Pour Soufiane Djilali, le régime semi-présidentiel pour lequel a opté la commission Laraba est le mieux adapté à la réalité algérienne. “Un régime parlementaire chez nous ne pourrait qu’aboutir à un désordre inextricable. Nous n’avons pas le droit de prendre des risques de voir l’Etat algérien devenir l’otage des contradictions encore trop vives des différents courants politiques. La nation algérienne est encore jeune pour s’exposer de la sorte aux jeux politiciens, même si c’est au nom de la démocratie », estime-t-il, tout en exprimant son incompréhension de l’institution du poste de vice-président et ses prérogatives.
« L’institution du poste de vice-président est une surprise. Il prévoit qu’en cas d’empêchement, le président de la République est remplacé par le vice-Président jusqu’à la fin du mandat.

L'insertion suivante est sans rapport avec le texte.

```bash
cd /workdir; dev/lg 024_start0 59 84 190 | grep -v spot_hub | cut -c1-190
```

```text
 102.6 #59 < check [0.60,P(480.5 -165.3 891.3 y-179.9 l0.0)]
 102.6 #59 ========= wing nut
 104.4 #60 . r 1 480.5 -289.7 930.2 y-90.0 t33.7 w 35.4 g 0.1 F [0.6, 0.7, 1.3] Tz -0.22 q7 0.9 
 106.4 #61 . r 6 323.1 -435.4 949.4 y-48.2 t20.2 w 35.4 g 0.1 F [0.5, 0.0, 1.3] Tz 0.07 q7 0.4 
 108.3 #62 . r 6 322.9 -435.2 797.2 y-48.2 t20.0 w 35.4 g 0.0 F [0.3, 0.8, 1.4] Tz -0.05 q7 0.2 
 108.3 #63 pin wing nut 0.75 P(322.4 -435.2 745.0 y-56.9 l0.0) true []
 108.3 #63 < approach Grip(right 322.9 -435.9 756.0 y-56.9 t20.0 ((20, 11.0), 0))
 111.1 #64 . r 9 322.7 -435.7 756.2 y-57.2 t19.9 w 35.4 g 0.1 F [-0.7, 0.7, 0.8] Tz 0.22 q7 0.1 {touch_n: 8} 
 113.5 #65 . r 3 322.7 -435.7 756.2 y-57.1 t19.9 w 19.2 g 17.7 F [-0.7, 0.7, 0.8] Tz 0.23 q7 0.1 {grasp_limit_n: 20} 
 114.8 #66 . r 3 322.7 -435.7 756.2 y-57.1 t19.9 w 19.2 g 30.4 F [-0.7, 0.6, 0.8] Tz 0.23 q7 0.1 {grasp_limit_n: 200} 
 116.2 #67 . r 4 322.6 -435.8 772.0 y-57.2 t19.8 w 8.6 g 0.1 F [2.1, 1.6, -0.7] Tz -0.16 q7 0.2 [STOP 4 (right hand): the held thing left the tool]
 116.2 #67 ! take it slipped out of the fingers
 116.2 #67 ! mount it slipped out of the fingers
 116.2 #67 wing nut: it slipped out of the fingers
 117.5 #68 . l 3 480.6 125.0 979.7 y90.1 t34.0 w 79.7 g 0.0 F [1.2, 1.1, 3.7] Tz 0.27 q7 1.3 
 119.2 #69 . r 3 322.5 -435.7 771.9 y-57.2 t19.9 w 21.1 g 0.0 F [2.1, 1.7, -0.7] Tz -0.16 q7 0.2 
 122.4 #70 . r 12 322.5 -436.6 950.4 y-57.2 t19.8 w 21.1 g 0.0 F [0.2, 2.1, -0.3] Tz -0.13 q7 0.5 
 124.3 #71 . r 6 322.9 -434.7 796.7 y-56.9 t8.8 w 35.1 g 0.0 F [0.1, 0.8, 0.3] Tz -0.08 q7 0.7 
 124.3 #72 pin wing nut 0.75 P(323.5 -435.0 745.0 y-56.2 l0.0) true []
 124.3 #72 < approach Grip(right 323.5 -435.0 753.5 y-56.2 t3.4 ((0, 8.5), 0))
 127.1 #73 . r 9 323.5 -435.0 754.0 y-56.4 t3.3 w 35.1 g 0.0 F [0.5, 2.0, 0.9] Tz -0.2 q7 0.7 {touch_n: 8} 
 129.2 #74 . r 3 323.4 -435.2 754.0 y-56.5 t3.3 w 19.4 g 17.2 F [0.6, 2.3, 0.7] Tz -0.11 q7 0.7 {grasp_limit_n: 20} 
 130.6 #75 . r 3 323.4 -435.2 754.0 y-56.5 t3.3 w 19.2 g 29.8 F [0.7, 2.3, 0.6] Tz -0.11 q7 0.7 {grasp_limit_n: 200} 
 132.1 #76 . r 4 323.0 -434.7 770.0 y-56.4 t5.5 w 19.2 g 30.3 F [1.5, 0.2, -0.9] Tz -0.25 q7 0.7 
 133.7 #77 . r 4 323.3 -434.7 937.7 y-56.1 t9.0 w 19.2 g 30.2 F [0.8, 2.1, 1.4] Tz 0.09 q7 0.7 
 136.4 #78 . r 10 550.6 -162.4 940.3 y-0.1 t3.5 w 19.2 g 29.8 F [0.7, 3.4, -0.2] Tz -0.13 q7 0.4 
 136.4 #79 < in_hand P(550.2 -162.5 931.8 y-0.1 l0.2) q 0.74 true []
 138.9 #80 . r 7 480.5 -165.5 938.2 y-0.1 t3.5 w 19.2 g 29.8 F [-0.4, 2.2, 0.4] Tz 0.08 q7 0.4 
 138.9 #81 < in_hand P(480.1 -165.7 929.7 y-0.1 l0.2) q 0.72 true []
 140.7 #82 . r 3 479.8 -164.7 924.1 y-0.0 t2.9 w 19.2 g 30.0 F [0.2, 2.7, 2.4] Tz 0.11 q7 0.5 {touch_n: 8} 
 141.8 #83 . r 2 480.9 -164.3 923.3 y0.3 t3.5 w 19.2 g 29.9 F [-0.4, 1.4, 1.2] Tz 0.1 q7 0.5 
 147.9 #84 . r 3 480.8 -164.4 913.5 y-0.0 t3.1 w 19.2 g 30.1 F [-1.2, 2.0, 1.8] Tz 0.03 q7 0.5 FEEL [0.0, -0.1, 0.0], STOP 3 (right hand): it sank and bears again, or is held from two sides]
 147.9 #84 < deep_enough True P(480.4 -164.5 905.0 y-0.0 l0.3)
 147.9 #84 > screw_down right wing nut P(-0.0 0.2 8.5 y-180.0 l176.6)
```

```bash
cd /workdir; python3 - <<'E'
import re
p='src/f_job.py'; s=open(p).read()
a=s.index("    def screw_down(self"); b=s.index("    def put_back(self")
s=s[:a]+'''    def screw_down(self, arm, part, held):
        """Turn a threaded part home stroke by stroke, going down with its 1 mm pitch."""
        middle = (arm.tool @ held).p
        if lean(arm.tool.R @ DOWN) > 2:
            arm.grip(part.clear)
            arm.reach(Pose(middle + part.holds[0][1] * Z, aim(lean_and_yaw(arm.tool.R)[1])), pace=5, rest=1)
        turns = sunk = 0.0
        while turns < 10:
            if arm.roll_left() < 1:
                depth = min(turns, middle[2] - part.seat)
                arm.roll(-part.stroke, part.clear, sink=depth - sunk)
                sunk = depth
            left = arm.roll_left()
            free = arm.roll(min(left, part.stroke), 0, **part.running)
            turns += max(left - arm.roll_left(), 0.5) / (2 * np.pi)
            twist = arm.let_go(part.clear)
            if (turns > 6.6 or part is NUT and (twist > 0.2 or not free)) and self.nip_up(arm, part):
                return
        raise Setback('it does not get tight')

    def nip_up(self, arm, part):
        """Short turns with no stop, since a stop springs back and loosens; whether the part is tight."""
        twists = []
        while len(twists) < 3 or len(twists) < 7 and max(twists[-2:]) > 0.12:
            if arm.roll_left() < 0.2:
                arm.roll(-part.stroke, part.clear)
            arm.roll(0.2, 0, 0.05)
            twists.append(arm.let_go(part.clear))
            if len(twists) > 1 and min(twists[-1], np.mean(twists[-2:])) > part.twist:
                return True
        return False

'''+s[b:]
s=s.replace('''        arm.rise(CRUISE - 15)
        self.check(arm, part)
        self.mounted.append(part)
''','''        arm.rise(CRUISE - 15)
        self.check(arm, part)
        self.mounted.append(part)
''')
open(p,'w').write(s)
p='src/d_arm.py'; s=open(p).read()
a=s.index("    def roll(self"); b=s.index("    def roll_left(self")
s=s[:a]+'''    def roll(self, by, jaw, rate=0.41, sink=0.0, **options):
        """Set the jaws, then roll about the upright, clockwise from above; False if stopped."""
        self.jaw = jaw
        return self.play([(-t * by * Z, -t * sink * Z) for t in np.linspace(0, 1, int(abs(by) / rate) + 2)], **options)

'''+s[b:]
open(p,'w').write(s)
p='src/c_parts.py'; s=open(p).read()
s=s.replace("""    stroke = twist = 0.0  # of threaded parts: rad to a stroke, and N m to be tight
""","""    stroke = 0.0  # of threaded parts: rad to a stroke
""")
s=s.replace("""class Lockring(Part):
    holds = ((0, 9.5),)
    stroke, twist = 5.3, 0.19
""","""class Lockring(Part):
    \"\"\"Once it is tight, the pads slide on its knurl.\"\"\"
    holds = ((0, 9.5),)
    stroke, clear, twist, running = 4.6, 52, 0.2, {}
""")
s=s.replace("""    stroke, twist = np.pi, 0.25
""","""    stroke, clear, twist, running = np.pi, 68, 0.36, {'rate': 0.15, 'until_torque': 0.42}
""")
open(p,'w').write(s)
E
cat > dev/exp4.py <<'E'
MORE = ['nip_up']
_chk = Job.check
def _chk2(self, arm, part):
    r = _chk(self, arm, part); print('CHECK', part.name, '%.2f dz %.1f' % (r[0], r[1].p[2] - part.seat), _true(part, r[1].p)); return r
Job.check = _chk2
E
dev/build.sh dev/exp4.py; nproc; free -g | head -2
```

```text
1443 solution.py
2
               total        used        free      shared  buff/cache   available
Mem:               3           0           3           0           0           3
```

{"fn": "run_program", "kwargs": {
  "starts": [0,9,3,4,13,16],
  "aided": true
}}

Or, un homme désigné par le Président, qui n’a aucune autre source de légitimité, ne peut prétendre à la direction du pays. D’ailleurs, on sent comme une hésitation de la part des rédacteurs du projet. Soit cela leur a été imposé, soit ils ne se sont pas mis d’accord sur ce point. De mon point de vue, c’est la disposition la plus critiquable de ce projet et qui d’ailleurs l’affaiblit », dit-il.
Pour le domaine de la justice, les nouveautés « sont également significatives », mais, « pour autant, nous ne serons pas dans la République des juges », indique le président de Jil Jadid qui estime que l’appareil judiciaire a été pendant longtemps gangrené par la corruption et ne peut être de ce fait autonomisé complètement.
« Concernant le CSM, il y a là les germes d’une évolution conséquente de l’autonomie des juges. Le fait d’écarter le ministre de la Justice de la gestion des carrières des magistrats et de rendre inamovible les juges est un pas important vers l’indépendance de la justice. Sincèrement, au vu de l’état de notre appareil judiciaire, il serait hasardeux d’aller, pour le moment du moins, beaucoup plus loin. Ce n’est pas l’idéal dans l’absolu, mais cela correspond aussi à la réalité de notre justice, qui a été tellement gangrenée par la corruption qu’il serait difficile de l’autonomiser totalement sans risque de dérapages.”